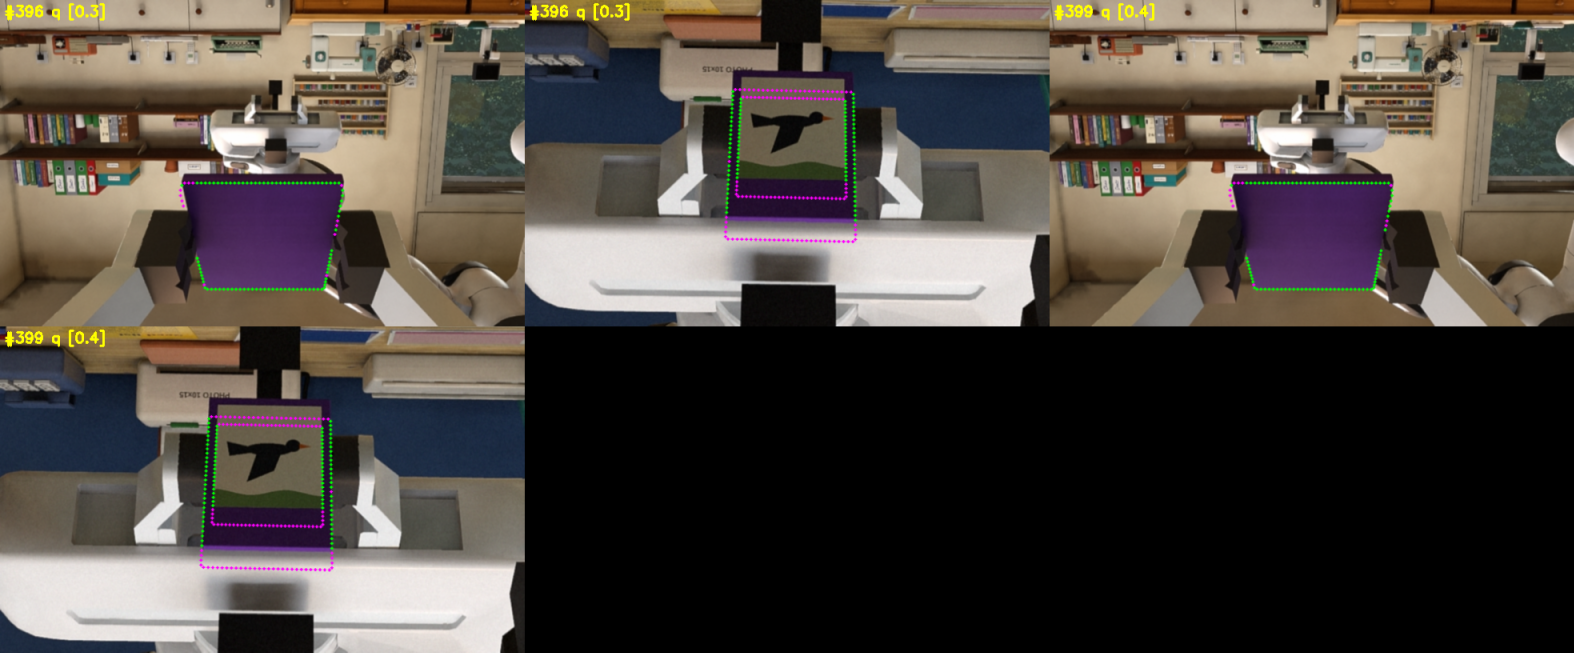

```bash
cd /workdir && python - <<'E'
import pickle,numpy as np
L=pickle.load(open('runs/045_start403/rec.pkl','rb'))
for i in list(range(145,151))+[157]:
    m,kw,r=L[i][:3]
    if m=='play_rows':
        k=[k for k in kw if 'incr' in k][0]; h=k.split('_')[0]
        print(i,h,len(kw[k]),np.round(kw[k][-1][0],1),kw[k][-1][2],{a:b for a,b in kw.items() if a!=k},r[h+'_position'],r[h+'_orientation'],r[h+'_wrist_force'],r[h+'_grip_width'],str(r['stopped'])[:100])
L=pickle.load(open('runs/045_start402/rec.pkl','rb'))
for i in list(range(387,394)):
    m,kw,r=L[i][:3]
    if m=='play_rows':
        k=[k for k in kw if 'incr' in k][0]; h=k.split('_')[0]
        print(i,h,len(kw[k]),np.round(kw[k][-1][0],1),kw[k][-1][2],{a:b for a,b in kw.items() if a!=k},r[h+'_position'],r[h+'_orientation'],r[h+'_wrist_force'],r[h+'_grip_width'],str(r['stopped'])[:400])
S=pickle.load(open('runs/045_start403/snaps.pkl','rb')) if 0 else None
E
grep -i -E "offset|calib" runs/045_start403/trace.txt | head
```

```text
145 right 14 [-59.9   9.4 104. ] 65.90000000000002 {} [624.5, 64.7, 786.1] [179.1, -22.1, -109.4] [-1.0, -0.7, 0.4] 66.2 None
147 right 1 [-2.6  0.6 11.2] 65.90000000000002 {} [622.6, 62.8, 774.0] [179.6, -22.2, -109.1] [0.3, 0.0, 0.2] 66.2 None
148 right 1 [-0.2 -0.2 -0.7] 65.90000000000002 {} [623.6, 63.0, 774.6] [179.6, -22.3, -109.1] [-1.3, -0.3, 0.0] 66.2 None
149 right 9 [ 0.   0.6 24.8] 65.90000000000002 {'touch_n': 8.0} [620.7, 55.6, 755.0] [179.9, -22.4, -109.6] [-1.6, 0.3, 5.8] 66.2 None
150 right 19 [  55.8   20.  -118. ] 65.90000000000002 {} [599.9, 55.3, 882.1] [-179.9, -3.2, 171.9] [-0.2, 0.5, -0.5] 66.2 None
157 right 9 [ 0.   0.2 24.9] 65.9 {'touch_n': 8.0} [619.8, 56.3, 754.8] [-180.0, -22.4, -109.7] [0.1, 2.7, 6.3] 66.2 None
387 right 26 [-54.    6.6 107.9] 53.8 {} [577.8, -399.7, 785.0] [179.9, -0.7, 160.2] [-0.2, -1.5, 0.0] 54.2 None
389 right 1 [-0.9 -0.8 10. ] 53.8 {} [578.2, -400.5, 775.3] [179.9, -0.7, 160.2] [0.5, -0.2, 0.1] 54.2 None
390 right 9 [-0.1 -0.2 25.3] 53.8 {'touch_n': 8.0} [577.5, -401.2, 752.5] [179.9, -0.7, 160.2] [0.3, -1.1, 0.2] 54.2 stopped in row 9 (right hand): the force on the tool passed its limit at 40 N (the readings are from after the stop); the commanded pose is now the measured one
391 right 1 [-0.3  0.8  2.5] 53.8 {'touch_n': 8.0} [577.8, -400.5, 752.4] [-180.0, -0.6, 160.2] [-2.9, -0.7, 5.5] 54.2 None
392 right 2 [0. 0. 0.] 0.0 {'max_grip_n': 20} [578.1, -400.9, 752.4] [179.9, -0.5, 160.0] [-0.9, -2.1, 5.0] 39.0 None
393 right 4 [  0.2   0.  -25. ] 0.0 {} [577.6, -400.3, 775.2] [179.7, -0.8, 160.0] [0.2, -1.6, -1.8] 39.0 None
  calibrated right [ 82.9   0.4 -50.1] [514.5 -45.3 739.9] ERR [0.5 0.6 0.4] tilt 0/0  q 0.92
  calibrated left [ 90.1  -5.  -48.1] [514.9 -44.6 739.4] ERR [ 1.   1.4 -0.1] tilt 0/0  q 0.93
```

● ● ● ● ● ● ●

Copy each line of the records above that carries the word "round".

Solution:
        print(i,h,len(kw[k]),np.round(kw[k][-1][0],1),kw[k][-1][2],{a:b for a,b in kw.items() if a!=k},r[h+'_position'],r[h+'_orientation'],r[h+'_wrist_force'],r[h+'_grip_width'],str(r['stopped'])[:100])
        print(i,h,len(kw[k]),np.round(kw[k][-1][0],1),kw[k][-1][2],{a:b for a,b in kw.items() if a!=k},r[h+'_position'],r[h+'_orientation'],r[h+'_wrist_force'],r[h+'_grip_width'],str(r['stopped'])[:400])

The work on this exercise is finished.